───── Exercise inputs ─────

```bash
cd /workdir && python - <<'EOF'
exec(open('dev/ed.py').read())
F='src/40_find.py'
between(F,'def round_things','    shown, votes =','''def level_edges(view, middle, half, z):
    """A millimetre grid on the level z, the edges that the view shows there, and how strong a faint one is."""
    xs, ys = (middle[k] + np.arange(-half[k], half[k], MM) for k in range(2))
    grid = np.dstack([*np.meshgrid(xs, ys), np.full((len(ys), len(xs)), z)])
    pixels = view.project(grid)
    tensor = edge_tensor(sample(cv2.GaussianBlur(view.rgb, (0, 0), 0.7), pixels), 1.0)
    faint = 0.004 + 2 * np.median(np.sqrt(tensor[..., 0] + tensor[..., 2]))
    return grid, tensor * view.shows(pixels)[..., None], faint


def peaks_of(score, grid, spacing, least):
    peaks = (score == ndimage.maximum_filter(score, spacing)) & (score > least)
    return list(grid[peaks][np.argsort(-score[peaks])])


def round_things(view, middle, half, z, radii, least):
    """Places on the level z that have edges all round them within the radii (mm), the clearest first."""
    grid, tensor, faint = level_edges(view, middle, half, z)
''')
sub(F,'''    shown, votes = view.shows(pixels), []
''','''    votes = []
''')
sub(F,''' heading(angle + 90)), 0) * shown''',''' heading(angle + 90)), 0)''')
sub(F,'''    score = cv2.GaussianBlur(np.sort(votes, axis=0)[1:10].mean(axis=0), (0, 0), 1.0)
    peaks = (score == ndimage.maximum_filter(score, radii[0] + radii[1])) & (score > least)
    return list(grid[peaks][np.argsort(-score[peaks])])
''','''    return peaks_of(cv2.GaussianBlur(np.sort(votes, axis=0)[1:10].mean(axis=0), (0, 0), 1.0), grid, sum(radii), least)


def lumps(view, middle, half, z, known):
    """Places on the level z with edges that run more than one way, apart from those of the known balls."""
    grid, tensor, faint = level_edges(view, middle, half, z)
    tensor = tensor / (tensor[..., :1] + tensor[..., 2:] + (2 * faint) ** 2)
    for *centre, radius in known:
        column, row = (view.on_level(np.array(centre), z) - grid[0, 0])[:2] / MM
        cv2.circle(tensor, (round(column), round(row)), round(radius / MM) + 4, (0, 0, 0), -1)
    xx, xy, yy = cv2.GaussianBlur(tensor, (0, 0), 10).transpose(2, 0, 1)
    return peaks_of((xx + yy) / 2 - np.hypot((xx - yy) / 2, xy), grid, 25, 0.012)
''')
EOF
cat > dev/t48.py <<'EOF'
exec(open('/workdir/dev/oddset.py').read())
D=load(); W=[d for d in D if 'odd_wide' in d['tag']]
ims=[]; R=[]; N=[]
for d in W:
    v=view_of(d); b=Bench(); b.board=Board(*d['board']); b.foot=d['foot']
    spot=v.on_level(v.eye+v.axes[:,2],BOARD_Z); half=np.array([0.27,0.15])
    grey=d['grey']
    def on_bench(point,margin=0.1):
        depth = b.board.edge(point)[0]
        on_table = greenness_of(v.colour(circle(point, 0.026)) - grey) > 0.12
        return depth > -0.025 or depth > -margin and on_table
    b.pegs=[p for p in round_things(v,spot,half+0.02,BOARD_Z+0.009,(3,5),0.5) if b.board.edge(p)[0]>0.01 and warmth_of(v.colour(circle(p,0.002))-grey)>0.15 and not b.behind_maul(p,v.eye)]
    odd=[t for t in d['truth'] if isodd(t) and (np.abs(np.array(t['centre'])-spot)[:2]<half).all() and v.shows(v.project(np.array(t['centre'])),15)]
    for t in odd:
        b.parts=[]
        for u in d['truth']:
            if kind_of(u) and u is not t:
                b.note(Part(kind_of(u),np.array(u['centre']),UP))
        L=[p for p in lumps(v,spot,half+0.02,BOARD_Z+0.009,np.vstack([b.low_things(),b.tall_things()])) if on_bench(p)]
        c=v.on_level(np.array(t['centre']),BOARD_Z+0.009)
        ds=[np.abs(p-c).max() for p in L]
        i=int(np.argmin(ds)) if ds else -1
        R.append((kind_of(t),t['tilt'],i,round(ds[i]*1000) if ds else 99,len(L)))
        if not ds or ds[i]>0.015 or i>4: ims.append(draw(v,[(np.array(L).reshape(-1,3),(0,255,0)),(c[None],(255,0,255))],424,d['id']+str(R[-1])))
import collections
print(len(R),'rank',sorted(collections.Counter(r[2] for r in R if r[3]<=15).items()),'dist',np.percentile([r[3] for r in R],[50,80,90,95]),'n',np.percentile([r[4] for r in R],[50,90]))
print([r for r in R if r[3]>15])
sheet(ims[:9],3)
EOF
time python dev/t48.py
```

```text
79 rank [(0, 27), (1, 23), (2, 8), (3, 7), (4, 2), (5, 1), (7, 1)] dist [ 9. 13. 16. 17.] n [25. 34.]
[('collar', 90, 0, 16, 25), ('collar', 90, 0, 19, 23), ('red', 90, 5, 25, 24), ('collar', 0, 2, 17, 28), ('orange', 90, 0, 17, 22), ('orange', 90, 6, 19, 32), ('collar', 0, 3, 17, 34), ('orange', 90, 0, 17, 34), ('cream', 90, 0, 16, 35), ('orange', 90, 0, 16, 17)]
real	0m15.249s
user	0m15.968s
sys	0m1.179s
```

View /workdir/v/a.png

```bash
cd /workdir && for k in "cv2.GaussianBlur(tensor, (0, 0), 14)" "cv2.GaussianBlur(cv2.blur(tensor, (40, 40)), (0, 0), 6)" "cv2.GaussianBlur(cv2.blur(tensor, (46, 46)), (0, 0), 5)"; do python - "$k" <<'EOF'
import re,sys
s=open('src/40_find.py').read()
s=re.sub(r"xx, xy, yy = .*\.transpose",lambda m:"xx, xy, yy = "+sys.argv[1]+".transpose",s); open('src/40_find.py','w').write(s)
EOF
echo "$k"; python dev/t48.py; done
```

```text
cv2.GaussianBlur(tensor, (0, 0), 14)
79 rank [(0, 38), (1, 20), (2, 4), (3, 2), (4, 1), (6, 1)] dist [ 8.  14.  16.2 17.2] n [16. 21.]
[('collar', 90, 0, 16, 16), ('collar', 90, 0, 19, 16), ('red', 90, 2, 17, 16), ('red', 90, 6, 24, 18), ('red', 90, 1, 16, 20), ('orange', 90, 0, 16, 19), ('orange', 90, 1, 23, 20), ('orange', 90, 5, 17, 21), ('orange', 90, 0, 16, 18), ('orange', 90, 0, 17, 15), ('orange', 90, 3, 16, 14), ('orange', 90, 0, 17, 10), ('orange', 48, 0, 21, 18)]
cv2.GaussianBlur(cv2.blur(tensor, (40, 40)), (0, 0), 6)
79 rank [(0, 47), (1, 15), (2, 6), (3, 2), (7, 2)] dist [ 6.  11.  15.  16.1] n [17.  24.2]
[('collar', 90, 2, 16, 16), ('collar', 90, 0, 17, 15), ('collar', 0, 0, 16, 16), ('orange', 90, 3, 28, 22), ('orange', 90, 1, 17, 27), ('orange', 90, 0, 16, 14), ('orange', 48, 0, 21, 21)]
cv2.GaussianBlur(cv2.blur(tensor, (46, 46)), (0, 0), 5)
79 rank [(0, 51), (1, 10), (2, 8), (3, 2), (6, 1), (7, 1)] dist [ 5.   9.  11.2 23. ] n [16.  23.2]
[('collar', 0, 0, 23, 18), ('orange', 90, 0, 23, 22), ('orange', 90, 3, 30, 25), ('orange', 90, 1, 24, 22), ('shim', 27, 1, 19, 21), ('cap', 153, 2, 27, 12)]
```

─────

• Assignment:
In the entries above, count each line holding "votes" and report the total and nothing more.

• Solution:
5